Eventually we went home, after hours of laying in a cold hospital bed waiting for answers. We were told that Bean was very far down for a normal pregnancy, they couldn’t find a heartbeat, and my pregnancy hormone levels were lower than expected. And that it appeared that I was in the early stages of having a miscarriage. If I continued to bleed and cramp, that would be our confirmation. All we could do was go home and wait.

Lewis has this incredibly kind commander who told him to stay with me that night, and every night after, instead of going back to the field and leaving me alone.

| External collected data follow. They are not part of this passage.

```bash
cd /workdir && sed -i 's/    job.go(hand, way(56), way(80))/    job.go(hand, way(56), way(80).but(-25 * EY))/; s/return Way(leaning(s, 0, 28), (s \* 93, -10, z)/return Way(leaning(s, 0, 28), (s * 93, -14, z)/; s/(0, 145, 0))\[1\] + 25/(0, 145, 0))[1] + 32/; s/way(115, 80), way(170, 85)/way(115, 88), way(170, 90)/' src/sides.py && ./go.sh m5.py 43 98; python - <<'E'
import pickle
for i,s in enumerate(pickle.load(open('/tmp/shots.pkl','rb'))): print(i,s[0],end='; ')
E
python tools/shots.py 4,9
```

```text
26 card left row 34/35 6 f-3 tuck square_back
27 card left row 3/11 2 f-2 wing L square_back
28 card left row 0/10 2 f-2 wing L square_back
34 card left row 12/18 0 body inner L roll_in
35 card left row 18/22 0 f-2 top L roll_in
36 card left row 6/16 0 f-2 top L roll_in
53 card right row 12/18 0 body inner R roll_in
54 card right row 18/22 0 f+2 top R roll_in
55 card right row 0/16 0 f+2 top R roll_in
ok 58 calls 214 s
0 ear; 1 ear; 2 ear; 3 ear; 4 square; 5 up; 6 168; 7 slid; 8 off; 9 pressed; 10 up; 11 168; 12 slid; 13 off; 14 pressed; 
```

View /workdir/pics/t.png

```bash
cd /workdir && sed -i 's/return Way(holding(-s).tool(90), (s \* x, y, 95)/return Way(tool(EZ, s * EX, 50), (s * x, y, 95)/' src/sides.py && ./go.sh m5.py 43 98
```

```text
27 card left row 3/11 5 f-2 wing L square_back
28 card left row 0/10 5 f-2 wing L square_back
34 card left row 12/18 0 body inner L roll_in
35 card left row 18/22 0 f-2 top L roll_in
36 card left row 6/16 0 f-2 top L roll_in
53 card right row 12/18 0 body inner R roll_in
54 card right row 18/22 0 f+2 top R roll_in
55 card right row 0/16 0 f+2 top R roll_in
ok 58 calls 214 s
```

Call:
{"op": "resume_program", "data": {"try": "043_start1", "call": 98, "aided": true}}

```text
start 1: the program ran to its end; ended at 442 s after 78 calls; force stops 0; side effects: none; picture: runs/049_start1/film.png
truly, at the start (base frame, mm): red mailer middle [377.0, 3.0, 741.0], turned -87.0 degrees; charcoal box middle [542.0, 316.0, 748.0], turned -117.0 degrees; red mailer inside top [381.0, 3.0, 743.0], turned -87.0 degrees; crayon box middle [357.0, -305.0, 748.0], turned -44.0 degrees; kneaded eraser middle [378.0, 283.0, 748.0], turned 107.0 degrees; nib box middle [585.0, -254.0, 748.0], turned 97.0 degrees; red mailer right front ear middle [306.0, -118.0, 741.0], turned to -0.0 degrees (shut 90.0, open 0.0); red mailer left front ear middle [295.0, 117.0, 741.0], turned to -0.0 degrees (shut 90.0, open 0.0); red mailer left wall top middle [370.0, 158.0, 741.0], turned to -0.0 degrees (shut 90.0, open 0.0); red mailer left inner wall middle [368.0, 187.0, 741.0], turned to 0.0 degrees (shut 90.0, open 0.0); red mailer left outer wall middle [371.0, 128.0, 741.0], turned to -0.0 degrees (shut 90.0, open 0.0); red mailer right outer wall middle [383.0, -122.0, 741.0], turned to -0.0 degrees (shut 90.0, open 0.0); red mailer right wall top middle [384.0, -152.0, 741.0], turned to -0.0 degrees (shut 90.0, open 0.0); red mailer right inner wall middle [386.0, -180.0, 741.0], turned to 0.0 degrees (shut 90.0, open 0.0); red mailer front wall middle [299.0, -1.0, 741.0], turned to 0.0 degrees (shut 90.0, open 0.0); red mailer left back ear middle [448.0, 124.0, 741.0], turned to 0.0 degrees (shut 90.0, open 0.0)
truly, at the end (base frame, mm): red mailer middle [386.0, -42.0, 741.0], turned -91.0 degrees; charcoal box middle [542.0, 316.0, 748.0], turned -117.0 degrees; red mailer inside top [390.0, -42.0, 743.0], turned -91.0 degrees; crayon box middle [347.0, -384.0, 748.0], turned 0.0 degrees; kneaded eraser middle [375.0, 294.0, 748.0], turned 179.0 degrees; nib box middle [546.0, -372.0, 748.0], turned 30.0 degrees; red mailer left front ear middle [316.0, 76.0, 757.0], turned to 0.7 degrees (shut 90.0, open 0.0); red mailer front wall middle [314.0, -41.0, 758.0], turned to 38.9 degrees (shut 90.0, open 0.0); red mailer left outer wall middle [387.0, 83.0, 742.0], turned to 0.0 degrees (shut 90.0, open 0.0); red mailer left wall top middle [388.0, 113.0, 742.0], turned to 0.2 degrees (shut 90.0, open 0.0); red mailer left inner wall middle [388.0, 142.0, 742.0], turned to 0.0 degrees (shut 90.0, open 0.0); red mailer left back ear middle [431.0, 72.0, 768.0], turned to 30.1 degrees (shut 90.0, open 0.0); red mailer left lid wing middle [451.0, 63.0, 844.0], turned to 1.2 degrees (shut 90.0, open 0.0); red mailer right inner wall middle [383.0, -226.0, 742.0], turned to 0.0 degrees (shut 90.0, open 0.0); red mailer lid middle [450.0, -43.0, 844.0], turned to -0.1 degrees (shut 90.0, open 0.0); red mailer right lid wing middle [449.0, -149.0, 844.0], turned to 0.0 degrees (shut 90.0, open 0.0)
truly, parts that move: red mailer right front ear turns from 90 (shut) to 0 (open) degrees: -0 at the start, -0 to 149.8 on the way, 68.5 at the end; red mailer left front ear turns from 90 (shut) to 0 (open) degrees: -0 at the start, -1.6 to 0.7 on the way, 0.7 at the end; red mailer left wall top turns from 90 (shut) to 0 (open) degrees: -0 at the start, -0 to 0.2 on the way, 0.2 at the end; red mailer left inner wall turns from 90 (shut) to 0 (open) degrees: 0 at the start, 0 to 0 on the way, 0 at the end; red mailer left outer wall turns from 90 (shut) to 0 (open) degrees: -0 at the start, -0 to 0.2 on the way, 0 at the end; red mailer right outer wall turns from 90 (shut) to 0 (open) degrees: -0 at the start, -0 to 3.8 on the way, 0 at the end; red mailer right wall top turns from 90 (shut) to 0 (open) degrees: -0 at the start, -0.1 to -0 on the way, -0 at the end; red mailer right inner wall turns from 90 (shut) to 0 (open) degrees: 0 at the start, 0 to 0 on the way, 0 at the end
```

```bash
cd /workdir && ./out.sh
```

I slept a lot that night, and in the morning I woke up in tears. I’ve never woken up and immediately starting crying before. But that’s what happened. Lewis took me to get food and coffee, and in the car ride the song “Thy Will Be Done” came on. I began to sob, and Lewis quickly turned it off. I wasn’t ready to tell God that if this was His will it was ok. I wasn’t ready to trust Him. We sat at a park near us and I remember watching these 4 old men play tennis, thinking how stupid I felt. Sitting there eating soup, watching tennis, like my baby wasn’t currently dying and falling out of me in pieces. It was then that I realized I was angry. I know God. I follow Him. I know the Bible, I know that trials bring character, and He uses them to bring us closer to Himself. But I was so mad that He would use the death of my child to somehow grow me. How dare He allow this. Take me instead. Not this innocent baby. I felt that I had done something wrong to deserve this, that I somehow deserved to be taught a lesson. But that He was taking it out on my kid, rather than me. I was so mad.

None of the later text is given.